• Spar over vote-on-account, TMC trying to hide tremendous financial crisis faced by Bengal: MLA Ashok Lahiri
    Telegraph | 7 February 2026
  • Leaders of the BJP and the Trinamool Congress on Friday engaged in a war of words inside and outside the Assembly over the vote-on-account tabled by the Mamata Banerjee government.

    While the BJP sought to portray the vote-on-account as an election manifesto filled with false assurances, Trinamool launched a statewide campaign to demonstrate that the budget was pro-people and for all sections of society.

    The war of words began on the floor of the Assembly when economist and BJP’s Balurghat MLA, Ashok Lahiri, criticised the vote-on-account, arguing that it was economically flawed. He claimed that the term “Humpty Dumpty,” which chief minister Mamata Banerjee had used to describe the February 1 Union Budget, could just as well be applied to the state’s vote-on-account.

    “I want to place three issues before you. Bengal has been facing a tremendous financial crisis, and the TMC has been trying to hide it. They cannot pull the state out of the crisis — the next government will have to do that. Secondly, the governor had claimed that 94 social schemes are running in the state. I have demanded a list of all those 94 schemes and details about them,” Lahiri told reporters outside the Assembly.

    “The third issue I raised is that four things are very important: education, health, infrastructure, and administration. I emphasised those issues,” he added.

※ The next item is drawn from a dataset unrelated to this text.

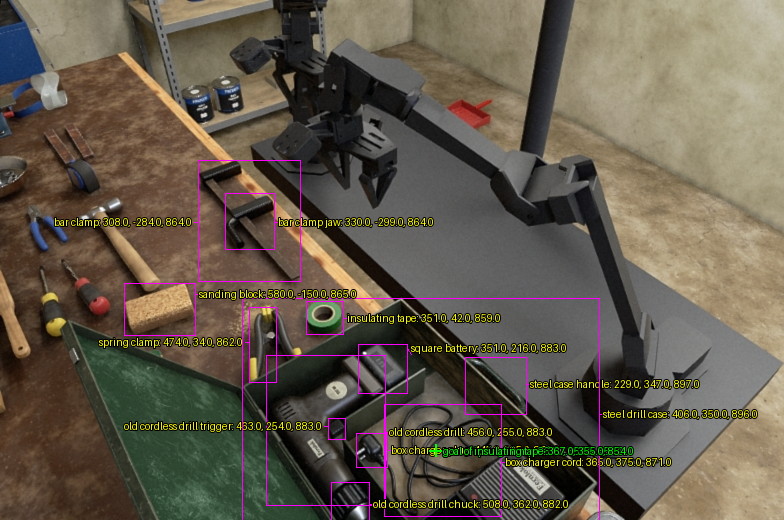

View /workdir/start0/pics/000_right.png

    The BJP MLAs walked out of the House after finance minister Chandrima Bhattacharya allegedly made a personal remark questioning Lahiri’s expertise. The BJP MLAs later protested in front of the Assembly, calling it an insult to an economist like Lahiri, who served in several key positions, including that of chief economic adviser to the government of India.

    When Lahiri was asked about his reaction to questions raised in the House about his knowledge in his field, he responded in a gentlemanly tone, saying that he was not a “pandit” but still a student who learns every day.

    Bhattacharya, however, said she had not insulted the economist.

    “I was just mentioning that he may not know what happened in the past 15 years, as he was outside Bengal during the first 10 years. We never launched any personal attack,” said Bhattacharya, who later addressed a press conference.

    BJP leaders, however, did not confine their attack to the Assembly.

    Suvendu Adhikari, the leader of the Opposition, later spoke in detail about what he called the failures and false assurances in the vote-on-account at the Salt Lake office of the BJP. The Nandigram MLA produced budget documents from 2013–14 and 2014–15 to show how, according to him, the state government had been misleading Bengal’s youth by introducing unemployment allowances under new names.

    “They had launched the Yuvashree scheme with a monthly allowance of ₹1,500 for unemployed youth and created an employment bank. I asked the state government about the status of the 17 lakh unemployed youth who had applied to the employment bank. Mamata Banerjee has claimed that the new allowance scheme will be launched from August this year, but the tenure of the vote-on-account will end in July. So, it is more of an election bill than a vote-on-account,” Adhikari said.

    Finance minister Bhattacharya, however, claimed the Yuvashree scheme and the newly launched Banglar Yuba Sathi scheme were completely different.

    Trinamool also activated all its district units to campaign that the budget was aimed at the poor and marginalised people of Bengal. The party highlighted how Mamata had considered all sections of society, from marginal workers to landless farmers, by holding pres conferences in each organisational district.